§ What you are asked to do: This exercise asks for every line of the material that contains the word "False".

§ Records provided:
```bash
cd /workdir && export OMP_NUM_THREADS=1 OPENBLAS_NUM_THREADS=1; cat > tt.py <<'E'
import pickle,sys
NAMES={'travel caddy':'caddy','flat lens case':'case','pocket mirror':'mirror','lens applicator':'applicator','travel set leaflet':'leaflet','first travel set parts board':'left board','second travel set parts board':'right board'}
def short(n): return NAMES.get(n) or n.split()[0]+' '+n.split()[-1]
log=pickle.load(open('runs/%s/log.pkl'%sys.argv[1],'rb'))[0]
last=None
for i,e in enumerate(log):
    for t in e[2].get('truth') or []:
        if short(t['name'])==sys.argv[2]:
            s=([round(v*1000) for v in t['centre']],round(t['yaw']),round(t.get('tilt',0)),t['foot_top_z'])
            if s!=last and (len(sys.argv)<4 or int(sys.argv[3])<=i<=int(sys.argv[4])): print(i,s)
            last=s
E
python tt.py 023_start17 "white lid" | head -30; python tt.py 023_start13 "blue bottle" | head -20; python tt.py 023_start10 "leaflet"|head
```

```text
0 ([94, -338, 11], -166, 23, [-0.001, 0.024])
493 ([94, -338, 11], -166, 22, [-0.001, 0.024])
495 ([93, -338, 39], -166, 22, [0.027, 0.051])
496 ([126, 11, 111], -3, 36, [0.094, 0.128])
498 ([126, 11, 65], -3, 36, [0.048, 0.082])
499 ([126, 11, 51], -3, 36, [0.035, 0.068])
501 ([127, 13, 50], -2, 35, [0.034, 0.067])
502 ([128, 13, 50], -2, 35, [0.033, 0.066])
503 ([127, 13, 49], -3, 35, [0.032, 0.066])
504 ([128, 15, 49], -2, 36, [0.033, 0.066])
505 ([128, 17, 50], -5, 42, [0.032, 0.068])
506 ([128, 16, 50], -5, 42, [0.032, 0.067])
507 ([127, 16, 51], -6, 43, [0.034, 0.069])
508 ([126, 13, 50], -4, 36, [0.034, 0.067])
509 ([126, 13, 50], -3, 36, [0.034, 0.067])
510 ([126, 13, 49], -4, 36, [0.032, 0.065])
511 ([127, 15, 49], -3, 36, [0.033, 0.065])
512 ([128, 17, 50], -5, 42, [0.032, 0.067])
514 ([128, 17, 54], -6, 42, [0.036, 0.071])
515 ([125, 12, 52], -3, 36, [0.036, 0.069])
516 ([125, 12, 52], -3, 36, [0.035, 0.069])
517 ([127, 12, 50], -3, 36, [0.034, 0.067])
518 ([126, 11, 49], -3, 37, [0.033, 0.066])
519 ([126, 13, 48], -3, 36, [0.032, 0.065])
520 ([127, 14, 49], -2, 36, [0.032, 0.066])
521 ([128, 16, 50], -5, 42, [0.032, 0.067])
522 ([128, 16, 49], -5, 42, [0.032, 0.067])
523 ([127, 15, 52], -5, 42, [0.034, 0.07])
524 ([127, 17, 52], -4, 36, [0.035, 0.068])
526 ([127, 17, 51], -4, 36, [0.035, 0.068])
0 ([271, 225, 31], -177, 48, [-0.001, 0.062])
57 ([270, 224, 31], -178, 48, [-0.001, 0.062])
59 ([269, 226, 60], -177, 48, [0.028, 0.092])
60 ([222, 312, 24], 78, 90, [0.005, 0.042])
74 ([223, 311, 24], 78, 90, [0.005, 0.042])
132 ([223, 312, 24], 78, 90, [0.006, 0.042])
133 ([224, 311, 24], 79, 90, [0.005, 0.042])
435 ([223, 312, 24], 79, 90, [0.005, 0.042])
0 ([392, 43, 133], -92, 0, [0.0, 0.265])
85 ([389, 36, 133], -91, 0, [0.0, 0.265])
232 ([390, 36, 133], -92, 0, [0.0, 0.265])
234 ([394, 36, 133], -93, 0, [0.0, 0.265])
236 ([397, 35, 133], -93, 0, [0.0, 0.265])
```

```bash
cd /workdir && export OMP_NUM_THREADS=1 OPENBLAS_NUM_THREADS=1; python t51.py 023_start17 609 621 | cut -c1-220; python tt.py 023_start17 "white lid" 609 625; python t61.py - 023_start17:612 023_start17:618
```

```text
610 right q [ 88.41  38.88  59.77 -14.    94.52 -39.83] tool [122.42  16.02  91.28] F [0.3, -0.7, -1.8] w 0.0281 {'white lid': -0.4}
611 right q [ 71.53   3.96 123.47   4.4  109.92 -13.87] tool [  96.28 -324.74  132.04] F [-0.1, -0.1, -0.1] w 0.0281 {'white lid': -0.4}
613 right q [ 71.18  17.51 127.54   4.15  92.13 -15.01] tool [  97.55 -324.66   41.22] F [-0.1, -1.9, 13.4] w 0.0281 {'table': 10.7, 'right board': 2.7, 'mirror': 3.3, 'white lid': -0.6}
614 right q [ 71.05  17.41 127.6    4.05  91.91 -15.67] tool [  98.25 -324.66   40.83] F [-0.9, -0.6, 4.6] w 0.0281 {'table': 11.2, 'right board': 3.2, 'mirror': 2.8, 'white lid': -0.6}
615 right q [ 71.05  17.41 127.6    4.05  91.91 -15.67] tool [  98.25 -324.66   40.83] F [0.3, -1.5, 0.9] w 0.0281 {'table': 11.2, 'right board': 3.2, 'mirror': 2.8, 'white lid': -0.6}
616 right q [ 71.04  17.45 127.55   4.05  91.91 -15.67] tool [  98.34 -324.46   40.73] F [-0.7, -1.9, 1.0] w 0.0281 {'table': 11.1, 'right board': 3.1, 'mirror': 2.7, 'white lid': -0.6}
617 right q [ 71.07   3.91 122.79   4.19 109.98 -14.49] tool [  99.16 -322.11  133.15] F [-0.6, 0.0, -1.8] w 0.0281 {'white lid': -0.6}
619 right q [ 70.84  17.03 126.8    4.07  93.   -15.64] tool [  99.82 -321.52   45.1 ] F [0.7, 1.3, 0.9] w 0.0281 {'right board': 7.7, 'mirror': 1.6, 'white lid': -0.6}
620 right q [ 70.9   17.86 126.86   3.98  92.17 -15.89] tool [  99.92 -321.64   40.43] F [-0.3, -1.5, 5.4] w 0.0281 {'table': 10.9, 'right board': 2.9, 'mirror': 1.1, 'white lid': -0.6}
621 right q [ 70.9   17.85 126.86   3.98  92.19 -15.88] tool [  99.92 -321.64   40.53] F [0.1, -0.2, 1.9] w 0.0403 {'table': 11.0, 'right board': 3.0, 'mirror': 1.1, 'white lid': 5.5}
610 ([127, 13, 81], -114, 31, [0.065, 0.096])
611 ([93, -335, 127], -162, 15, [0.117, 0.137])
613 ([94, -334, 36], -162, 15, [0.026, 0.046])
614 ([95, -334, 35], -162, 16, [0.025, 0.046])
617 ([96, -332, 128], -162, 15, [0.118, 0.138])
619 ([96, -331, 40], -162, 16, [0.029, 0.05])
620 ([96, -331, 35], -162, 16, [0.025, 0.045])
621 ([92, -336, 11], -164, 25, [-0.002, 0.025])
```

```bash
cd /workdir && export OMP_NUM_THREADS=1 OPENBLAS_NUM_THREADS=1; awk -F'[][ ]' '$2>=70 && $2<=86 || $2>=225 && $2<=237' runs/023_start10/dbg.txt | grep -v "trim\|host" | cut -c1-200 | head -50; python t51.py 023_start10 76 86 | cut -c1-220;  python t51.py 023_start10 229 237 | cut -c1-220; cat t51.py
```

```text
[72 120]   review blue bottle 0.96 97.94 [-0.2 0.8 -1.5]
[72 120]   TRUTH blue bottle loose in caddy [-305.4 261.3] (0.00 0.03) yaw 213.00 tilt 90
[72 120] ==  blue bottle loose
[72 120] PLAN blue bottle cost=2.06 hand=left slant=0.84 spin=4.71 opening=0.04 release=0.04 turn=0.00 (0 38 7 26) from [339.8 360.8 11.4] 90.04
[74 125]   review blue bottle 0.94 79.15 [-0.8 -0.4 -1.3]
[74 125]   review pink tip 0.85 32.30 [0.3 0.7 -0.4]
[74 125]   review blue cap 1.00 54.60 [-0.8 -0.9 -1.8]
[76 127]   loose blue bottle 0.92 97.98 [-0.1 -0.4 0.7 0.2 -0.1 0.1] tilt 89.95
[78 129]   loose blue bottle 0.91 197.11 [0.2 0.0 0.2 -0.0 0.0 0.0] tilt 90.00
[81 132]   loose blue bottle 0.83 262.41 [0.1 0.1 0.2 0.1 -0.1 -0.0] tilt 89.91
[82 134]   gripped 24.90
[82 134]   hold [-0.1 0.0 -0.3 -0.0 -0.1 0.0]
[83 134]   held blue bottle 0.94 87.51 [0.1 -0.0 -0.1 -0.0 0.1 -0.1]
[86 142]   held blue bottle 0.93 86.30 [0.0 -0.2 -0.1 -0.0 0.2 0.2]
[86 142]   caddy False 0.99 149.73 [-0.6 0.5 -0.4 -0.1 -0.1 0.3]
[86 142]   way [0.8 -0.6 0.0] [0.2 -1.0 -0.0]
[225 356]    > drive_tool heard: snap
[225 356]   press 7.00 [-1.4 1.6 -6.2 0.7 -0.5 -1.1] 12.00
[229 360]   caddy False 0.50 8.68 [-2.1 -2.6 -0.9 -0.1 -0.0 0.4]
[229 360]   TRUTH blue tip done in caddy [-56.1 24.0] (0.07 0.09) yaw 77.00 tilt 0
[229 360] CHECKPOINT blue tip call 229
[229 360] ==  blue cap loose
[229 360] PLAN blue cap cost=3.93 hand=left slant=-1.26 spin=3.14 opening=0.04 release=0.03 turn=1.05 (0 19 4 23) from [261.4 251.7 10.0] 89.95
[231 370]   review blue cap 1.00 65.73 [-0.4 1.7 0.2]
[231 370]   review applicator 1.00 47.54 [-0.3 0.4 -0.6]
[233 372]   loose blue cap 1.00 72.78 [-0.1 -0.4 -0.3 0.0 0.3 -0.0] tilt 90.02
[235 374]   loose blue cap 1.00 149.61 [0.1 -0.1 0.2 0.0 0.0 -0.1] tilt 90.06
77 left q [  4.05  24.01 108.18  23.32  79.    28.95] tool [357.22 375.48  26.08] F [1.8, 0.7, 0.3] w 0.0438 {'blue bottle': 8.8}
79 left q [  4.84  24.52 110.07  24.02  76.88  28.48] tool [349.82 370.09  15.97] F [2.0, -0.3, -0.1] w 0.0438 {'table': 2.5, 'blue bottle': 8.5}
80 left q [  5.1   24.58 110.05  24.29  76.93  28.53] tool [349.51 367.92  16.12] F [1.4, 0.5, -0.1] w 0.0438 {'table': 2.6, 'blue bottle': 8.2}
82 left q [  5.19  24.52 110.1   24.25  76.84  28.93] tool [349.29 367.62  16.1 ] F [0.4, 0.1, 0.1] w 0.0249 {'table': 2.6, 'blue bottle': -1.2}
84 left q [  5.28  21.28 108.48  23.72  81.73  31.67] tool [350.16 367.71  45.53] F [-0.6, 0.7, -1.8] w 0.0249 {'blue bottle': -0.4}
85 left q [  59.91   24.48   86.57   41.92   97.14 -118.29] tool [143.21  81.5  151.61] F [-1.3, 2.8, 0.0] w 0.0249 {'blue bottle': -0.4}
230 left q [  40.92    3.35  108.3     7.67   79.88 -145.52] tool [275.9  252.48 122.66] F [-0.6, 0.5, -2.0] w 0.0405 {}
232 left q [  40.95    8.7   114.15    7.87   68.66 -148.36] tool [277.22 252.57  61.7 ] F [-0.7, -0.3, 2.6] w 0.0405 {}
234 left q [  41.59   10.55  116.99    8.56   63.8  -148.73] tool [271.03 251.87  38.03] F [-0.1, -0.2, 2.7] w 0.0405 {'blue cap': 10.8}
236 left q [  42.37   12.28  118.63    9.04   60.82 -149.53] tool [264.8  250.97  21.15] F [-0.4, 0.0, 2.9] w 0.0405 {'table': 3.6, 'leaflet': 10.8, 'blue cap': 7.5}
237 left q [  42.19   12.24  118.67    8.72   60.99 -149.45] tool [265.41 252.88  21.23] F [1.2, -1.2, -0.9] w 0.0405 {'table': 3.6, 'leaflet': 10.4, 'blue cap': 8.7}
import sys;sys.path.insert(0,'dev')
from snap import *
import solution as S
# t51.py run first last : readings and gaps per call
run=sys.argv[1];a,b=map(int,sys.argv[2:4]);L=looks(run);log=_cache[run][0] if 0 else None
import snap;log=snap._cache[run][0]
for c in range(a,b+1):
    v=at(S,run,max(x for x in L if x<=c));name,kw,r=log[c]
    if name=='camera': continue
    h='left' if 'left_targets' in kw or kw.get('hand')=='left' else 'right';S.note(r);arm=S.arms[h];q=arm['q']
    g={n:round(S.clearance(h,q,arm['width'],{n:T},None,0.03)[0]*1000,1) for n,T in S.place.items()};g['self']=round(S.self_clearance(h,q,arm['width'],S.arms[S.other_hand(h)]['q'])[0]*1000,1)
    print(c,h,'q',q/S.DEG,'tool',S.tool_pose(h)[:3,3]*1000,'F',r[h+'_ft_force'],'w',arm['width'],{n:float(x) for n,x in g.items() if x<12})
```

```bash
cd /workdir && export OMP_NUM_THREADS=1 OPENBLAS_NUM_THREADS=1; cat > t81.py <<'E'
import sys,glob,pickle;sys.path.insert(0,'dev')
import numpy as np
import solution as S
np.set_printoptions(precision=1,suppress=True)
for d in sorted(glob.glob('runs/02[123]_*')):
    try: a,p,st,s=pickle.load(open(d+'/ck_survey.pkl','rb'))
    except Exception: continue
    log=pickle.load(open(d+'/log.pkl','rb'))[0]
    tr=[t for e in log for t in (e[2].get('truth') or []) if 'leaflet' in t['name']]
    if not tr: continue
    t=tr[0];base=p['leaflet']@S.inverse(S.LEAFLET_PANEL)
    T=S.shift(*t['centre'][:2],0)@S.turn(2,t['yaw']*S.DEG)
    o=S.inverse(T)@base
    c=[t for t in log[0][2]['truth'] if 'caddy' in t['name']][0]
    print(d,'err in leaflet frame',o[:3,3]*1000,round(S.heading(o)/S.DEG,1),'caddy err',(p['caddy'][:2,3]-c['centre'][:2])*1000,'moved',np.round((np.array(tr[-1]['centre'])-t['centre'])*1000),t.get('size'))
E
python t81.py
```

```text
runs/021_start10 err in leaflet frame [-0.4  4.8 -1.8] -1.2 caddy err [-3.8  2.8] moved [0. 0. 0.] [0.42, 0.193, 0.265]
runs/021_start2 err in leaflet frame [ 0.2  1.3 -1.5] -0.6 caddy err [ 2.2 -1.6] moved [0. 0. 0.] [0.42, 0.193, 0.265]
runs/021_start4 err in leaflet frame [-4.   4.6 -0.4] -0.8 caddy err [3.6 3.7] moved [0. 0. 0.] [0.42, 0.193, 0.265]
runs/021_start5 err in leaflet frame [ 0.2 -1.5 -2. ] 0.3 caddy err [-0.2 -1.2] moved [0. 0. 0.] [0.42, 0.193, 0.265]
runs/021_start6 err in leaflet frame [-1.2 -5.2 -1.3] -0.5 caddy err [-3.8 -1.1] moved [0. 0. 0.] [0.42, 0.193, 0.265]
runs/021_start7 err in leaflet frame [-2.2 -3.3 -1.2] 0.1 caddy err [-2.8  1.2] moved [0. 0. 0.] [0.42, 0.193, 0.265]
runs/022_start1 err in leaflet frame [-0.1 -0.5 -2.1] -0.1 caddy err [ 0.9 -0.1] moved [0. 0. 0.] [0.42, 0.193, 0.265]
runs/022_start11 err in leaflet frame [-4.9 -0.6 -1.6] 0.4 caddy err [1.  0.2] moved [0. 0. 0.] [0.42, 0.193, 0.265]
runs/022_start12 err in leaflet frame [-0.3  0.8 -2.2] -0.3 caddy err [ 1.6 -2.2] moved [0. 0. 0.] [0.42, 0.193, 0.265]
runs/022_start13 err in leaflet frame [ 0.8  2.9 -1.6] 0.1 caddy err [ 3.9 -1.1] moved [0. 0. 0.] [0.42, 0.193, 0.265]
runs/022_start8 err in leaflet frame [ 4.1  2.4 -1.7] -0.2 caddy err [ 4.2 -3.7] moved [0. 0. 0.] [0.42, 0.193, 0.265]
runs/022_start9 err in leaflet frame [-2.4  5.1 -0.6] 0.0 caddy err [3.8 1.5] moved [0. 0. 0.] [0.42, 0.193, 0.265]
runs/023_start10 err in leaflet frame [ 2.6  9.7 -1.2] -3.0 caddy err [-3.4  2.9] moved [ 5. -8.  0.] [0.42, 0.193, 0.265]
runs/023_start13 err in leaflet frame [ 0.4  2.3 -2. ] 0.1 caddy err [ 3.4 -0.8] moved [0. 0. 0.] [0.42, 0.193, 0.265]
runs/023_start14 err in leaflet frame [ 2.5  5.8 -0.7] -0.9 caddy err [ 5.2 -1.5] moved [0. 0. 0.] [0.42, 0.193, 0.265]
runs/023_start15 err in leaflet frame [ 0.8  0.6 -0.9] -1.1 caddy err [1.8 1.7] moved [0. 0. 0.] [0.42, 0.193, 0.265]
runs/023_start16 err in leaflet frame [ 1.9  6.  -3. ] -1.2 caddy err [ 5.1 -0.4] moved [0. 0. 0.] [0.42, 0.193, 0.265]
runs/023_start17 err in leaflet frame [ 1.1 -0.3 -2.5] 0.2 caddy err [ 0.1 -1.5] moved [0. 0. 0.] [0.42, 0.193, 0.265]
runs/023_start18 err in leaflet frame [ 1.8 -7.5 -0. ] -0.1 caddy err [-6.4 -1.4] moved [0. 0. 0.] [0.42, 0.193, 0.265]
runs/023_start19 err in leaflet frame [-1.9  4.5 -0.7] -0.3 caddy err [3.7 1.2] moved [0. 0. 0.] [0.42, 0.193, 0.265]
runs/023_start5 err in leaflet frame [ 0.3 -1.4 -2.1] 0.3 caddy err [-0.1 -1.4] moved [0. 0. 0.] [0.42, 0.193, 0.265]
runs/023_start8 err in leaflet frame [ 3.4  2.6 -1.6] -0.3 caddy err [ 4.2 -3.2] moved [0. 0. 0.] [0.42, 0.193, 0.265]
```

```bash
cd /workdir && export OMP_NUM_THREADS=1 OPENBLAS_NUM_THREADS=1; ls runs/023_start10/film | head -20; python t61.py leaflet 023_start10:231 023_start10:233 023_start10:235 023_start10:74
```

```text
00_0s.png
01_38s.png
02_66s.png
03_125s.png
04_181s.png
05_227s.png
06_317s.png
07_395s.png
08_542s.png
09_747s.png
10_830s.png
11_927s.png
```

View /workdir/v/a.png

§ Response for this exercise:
[86 142]   caddy False 0.99 149.73 [-0.6 0.5 -0.4 -0.1 -0.1 0.3]
[229 360]   caddy False 0.50 8.68 [-2.1 -2.6 -0.9 -0.1 -0.0 0.4]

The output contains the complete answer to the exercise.